Sunday, June 28, 2009

Have a Clue? (2nd edition)

Do we really have a clue? Do parents realize thatat age 9-10 today many young girls are hitting puberty? Boys at 10 know about sex? Are we as parents or grandparents aware of how technically"aware" they may be at this age,but they are still naive kids, right? What a dangerous combination this can be.

Just because our children know how to upload a questionable photo of a classmate (who puts it out there not knowing it's there for life), why would they? Does a 6th grader view that any differently than sending the latest gossip on their cellphones to a classmate, much less the entire class? Is a 5th grader who is expelled from school for an angry remark made on a My Space really responsible for a a crime? Our kids are so able to get their hands on such technology that can do such harm or make others feel in danger. Can we hold these children totally responsible?

Having been a guidance counselor for 15 years it is scary to have witnessed how quickly one texted remark can cause a total disruptionof a grade level if not an entire school or neighborhood. Are we adults really "awake" to that possiblity, if not probability? Are we supervising our child's online or cell communications where many times these problems all start right in our homes?
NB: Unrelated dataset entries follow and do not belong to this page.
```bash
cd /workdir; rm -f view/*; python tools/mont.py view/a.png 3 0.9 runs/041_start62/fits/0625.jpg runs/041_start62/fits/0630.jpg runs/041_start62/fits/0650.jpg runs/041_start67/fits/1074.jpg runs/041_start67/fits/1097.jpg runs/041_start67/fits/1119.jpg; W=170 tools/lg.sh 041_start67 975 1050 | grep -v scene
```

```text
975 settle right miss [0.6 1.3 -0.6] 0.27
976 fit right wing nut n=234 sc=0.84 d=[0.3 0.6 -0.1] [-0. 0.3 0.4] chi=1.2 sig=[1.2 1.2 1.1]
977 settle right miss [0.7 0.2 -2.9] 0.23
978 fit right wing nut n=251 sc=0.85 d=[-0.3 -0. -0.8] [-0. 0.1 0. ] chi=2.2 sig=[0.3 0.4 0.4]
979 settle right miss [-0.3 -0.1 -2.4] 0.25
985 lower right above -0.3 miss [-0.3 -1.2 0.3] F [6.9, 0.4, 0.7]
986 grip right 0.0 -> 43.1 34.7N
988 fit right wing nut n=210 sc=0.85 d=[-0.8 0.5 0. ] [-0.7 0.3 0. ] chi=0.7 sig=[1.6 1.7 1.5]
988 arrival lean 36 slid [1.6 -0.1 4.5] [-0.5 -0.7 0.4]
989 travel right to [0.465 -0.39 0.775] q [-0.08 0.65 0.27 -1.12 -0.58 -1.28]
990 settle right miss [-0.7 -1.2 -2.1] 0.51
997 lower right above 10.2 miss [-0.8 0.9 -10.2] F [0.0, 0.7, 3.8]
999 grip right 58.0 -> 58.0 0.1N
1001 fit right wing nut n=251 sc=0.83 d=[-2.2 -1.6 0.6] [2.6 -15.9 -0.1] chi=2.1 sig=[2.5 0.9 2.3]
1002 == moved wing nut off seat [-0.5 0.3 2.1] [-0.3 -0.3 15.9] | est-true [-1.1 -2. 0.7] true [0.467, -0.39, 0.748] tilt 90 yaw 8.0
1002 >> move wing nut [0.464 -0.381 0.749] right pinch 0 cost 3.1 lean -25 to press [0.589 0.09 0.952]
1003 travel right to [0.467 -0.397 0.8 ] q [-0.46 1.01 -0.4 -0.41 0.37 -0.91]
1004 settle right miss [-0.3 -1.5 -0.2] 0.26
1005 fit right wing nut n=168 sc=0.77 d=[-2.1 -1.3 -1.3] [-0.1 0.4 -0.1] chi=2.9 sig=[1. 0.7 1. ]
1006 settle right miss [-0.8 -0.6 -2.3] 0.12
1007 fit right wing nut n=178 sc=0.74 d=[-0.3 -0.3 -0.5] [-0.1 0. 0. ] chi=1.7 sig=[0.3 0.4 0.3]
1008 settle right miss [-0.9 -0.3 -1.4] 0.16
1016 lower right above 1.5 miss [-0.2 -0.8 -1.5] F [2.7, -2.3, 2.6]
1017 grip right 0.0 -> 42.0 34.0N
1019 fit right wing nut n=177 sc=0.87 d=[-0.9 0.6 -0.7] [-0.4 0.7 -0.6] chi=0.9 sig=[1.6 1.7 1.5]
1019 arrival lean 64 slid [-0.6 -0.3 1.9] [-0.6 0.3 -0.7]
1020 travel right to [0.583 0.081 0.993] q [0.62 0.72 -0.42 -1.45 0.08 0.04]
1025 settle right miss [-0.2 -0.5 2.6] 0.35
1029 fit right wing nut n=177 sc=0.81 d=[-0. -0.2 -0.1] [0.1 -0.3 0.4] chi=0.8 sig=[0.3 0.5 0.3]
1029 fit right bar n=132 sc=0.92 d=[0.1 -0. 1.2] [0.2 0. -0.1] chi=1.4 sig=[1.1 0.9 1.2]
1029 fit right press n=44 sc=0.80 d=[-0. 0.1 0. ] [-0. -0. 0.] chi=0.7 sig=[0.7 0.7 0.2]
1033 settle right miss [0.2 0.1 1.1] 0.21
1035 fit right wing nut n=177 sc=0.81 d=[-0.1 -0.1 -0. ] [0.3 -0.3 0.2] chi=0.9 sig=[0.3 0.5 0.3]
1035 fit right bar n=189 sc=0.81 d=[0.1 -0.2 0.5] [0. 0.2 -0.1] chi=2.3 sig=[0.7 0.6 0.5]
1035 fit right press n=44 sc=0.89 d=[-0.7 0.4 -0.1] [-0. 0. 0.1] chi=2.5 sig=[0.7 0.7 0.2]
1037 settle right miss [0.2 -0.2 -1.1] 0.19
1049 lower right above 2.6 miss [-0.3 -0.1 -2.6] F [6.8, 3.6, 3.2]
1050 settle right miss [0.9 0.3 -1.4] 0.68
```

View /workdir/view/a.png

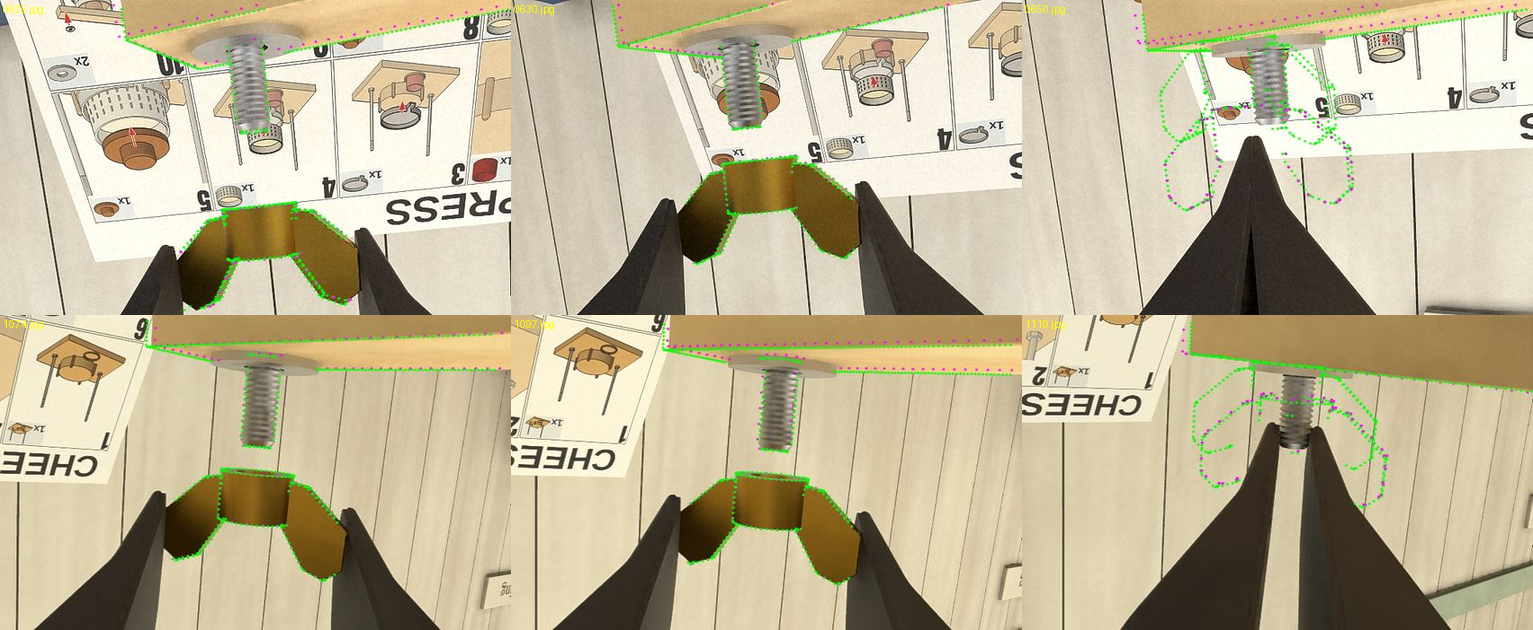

Are we willing to risk not being a friend to our child or grandchild in order to protect them and others? They will accuse us of invading their privacy as we try to keep them safe from themselves. Can't we handle that?They may be far ahead of you in technological knowledge...but they are still 11, 12, 13 ....with all those ages bring with it! "Tweens" and teens they are all "doing it"...texting, emailing and hosting their own social networkpages! I think as parents and grandparents we want to believe,well our kids would never! Well folks...not only would they ever.... they most certainly already are! Do you want to take that chance, really? It only takes them a minute to type or text....something they may or may not realize is wrong...but changes their lives forever!


Jodi H. Underhill MEd. LMHC
Licensed Mental Health Counselor &
Certified K-12 Guidance Counselor
License #MH9166
Phone: 386.747.7148
Fax: 407.264.8289
www.junderhilltherapy.com

Monday, June 22, 2009

It's Easy From the Bench

"It is not the critic who counts; not the man who points out how the strong man stumbles, or where the doer of deeds could have done them better. The credit belongs to the man who is actually in the arena, whose face is marred by dust and sweat and blood; who strives valiantly; who errs, who comes short again and again, because there is no effort without error and shortcoming; but who does actually strive to do the deeds; who knows great enthusiasms, the great devotions; who spends himself in a worthy cause; who at the best knows in the end the triumph of high achievement, and who at the worst, if he fails, at least fails while daring greatly, so that his place shall never be with those cold and timid souls who neither know victory nor defeat." (Theodore Roosevelt)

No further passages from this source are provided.